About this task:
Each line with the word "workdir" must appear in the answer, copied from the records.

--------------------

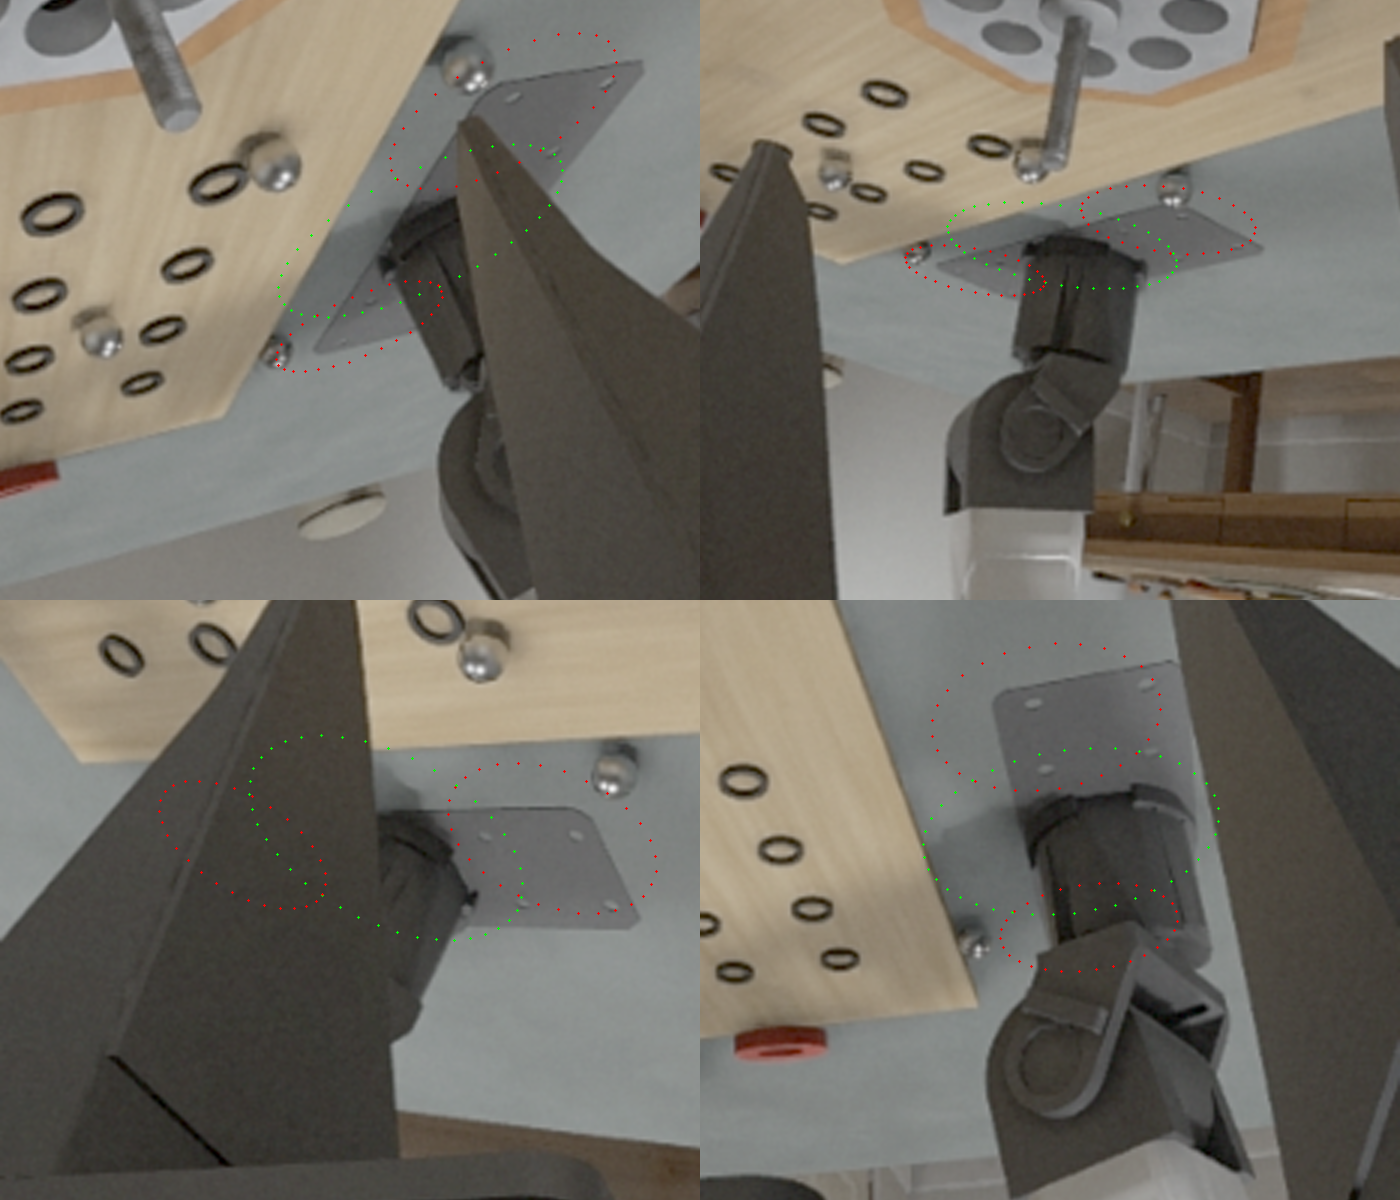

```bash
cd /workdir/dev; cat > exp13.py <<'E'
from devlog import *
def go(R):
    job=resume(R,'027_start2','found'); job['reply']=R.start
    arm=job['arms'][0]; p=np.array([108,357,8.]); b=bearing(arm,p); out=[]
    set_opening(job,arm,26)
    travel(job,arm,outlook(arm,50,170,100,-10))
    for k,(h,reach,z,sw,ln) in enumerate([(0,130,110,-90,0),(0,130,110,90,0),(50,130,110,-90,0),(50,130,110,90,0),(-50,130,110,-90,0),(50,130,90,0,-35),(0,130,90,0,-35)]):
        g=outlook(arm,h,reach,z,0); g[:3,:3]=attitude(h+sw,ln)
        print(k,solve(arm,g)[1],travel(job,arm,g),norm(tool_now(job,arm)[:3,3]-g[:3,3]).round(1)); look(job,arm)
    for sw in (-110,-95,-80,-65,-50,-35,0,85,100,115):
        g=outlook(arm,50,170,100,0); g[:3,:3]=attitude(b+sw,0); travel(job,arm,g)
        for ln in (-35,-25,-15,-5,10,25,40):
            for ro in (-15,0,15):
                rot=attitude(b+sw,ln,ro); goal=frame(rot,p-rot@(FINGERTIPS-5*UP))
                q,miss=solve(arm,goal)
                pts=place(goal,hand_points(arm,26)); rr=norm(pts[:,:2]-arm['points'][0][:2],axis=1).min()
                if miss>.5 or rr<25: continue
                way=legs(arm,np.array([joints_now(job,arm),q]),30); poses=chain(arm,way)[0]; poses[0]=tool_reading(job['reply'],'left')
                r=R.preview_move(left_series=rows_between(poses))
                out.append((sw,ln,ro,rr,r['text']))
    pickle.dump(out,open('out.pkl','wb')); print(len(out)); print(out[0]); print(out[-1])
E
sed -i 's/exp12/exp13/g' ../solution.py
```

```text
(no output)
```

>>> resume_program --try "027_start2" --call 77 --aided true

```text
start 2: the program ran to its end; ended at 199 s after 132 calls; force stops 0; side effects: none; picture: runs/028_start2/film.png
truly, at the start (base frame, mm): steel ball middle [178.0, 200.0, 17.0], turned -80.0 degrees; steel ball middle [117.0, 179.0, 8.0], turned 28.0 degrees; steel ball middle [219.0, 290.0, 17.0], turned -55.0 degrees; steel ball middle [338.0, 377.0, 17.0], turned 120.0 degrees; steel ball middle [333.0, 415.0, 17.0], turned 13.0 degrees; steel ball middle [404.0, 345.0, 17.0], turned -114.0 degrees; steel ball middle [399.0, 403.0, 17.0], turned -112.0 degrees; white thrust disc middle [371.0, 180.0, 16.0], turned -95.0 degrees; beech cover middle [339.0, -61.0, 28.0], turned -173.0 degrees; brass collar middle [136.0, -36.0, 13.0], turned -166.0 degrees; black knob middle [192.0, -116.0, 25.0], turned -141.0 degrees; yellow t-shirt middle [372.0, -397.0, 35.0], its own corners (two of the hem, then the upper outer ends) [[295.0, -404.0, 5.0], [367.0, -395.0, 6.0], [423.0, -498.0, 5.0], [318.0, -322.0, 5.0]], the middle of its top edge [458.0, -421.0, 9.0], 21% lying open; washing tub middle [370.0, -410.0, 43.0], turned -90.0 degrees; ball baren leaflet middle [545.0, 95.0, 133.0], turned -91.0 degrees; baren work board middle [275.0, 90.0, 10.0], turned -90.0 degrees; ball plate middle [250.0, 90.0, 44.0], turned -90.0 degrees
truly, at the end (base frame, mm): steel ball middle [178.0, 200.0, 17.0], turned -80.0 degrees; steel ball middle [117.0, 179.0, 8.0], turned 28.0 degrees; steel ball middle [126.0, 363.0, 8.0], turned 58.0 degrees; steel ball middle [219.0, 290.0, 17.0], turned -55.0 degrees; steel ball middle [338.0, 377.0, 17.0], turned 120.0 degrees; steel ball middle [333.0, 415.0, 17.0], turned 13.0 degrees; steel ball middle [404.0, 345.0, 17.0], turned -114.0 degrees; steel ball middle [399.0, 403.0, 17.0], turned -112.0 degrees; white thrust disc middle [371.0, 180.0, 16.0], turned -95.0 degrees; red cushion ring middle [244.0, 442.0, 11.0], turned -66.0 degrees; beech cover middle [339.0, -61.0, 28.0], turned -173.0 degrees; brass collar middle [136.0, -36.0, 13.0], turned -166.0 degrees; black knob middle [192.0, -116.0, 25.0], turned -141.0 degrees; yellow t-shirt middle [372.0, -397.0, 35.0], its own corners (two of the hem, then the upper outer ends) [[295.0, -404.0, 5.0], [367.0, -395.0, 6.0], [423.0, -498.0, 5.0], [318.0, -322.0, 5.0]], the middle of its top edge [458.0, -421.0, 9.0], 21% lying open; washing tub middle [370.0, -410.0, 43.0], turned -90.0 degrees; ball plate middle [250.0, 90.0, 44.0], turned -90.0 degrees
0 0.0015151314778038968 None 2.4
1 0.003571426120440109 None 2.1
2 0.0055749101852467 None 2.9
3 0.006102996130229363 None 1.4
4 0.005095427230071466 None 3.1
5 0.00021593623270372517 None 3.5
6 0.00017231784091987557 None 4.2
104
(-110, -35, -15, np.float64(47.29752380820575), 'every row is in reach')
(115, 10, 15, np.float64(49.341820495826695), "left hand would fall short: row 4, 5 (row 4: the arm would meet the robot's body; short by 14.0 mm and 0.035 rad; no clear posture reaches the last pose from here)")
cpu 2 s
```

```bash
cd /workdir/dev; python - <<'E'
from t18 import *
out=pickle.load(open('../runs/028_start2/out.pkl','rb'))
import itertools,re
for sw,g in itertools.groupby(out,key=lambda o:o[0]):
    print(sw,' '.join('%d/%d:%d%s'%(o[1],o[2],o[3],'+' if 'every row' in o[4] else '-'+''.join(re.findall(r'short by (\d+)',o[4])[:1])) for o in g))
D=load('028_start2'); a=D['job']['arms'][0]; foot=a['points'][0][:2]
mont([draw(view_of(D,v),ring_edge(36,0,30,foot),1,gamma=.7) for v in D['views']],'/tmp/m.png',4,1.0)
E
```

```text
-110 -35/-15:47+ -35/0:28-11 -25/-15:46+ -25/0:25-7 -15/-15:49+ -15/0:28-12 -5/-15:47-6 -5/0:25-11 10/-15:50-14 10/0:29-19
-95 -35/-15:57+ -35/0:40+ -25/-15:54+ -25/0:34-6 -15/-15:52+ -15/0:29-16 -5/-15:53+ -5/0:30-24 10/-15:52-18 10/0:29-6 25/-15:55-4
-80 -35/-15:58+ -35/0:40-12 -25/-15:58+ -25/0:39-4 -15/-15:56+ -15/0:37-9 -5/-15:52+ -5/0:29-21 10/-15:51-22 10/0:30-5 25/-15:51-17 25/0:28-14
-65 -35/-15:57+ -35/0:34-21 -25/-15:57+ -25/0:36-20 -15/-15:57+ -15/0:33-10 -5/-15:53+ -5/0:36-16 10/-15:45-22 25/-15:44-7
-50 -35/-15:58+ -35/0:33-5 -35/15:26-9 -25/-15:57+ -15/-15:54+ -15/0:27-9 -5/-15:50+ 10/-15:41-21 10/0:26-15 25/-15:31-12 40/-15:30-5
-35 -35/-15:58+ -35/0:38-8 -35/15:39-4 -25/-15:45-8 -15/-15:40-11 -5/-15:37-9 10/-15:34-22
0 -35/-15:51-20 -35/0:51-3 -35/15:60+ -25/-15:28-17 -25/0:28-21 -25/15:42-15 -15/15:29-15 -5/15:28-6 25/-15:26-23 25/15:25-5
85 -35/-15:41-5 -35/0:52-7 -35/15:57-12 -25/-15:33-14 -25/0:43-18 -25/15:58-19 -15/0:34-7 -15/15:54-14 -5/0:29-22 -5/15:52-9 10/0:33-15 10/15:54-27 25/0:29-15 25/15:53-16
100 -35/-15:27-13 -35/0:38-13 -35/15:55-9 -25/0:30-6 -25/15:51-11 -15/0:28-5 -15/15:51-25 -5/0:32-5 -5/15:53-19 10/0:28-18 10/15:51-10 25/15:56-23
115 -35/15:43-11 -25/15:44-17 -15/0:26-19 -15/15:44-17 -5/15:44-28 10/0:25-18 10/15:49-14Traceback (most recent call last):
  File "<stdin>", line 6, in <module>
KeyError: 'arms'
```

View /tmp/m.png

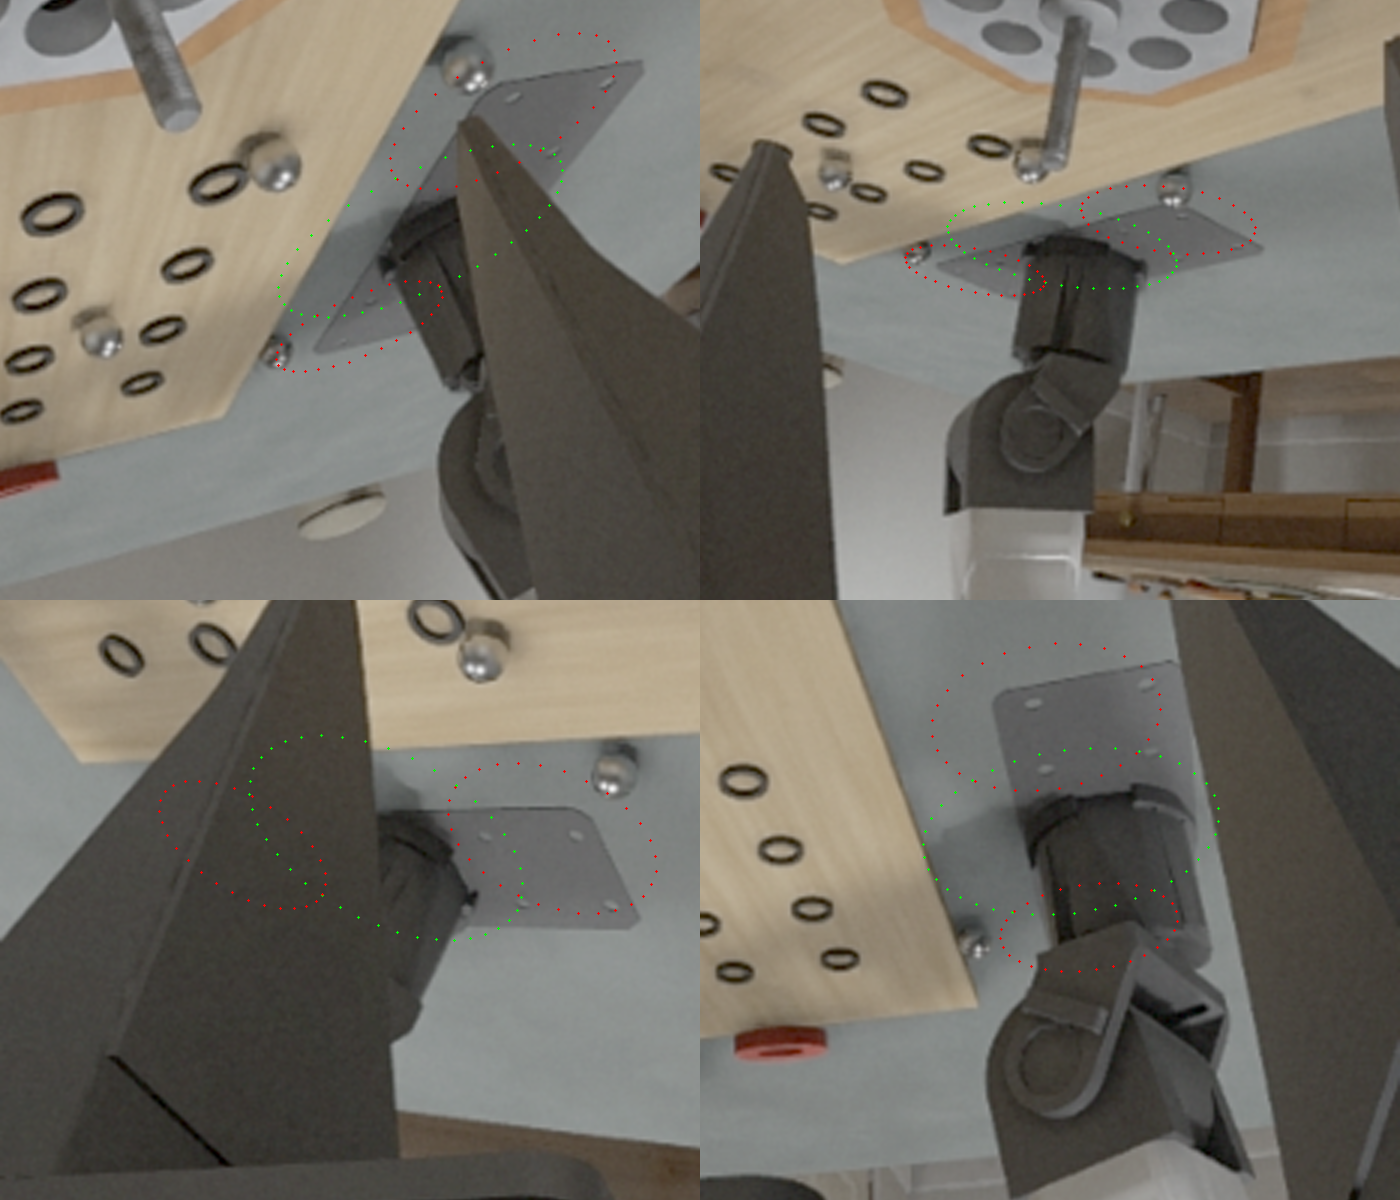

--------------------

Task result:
cd /workdir/dev; cat > exp13.py <<'E'
cd /workdir/dev; python - <<'E'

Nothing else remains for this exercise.